表 1. 「これまで」と「いま」で特徴的な要素


4. これから
 ソフトウェア業界と共に発展してきたローカリゼーション業界であるが、ウォーターフォール型開発は徐々に減り、「ワード単価方式」と「外注ドミノ」によるメリットは必ずしも明白ではなくなりつつある。近年台頭しているアジャイル型開発やモバイル・アプリケーションに対応してビジネス・モデルを構築するにはどうすればよいのだろうか。その明快な答えを私は持ち合わせているわけではないし、答えが1つとは限らない。結局はローカリゼーション業界に所属する各人が考えるしかないのだろう。しかしそれで結論としてしまっては生産的ではないので、私のアイデアをいくつか例示してみたい。
 まずアジャイル型で発生する少量、短納期についてである。ここではワード数が少ないため「ワード単価方式」による利益が低下し、短納期であるためフリーランス翻訳者を使った「外注ドミノ」が難しくなるのであった。1つの案としては、ソフトウェア会社に常駐したりビデオ通話(Skypeなど)を用いたりして、逐次翻訳を提供するサービスが挙げられる。チーム内での緊密なコミュニケーションはアジャイル開発において重要だと言われているため、こういったサービスはソフトウェア会社にとっても価値はあるはずだ。

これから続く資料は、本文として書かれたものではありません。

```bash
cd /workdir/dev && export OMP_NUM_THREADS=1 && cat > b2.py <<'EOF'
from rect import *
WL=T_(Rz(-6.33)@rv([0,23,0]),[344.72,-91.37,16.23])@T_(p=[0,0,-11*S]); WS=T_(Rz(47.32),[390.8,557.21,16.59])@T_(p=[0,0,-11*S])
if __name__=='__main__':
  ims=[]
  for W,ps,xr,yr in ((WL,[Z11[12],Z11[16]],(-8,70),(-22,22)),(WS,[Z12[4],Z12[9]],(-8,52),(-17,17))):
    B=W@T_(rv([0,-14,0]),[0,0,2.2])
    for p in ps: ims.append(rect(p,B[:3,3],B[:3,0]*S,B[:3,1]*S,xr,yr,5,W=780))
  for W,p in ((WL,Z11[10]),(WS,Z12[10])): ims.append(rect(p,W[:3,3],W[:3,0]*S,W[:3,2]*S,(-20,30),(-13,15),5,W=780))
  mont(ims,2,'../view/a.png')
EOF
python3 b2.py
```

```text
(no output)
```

 次に台頭するモバイル・アプリケーションに関してである。上記のとおりモバイル機器は画面が小さいためワード数が少なく、ワード単価方式は厳しい。こういったケースでは別のサービスと組み合わせて包括的に請求するという方法が考えられる。例えば近年、ソフトウェアにおけるユーザー・エクスペリエンス(UX)が重要性を増している。つまり翻訳サービスにモバイルUX改善サービスを組み合わせて包括的に提供する方法である。実は私は2010年JTF翻訳祭で「翻訳者だからできる!世界に向けたアプリの開発と販売」という講演をした際、「翻訳自体は無料(フリー)で提供し、別の関連サービスで利益を上げたらどうか」と提案した。これは私が実際にモバイル・アプリケーションを開発および販売し、モバイルはローカリゼーションだけではビジネスとして厳しいという実感から生まれた提案である。上記でUX改善サービスと組み合わせる例を挙げたが、他にも語学の強みを活かして海外ユーザーサポートを代行するサービスなど、組み合わせのアイデアはいくつも考えられる。
 経営学に「近視眼的マーケティング」という言葉がある。企業が自らの事業ドメインを狭く定義してしまい、変化に対応できず機会を逃してしまうことを指す。例えばかつて米国の鉄道会社は自らを「輸送事業」ではなく「鉄道事業」と狭く定義した結果、自動車業界や航空業界との競争に敗れた[6]。同様にローカリゼーション企業、翻訳会社、あるいは個人翻訳者も、自らの事業ドメインを狭く定義することは避け、変化に柔軟に対応すべきであろう。「これまで」の延長線上に「これから」があるわけではない。


<注>
[1] 独立行政法人・情報処理推進機構の資料が参考になる。「非ウォーターフォール型開発の普及要因と適用領域の拡大に関する調査報告書」 http://sec.ipa.go.jp/reports/20120611.html (2012年7 月8日アクセス)
[2] Esselink, B. (2003), “The Evolution of Localization,” Guide to Localization 2003, 4-7, Multilingual Computing Inc.
[3] あくまで「基本的には」であるため、実際には翻訳ファイルが送られてから修正が入って苦労したという翻訳会社あるいは翻訳者も多いだろう。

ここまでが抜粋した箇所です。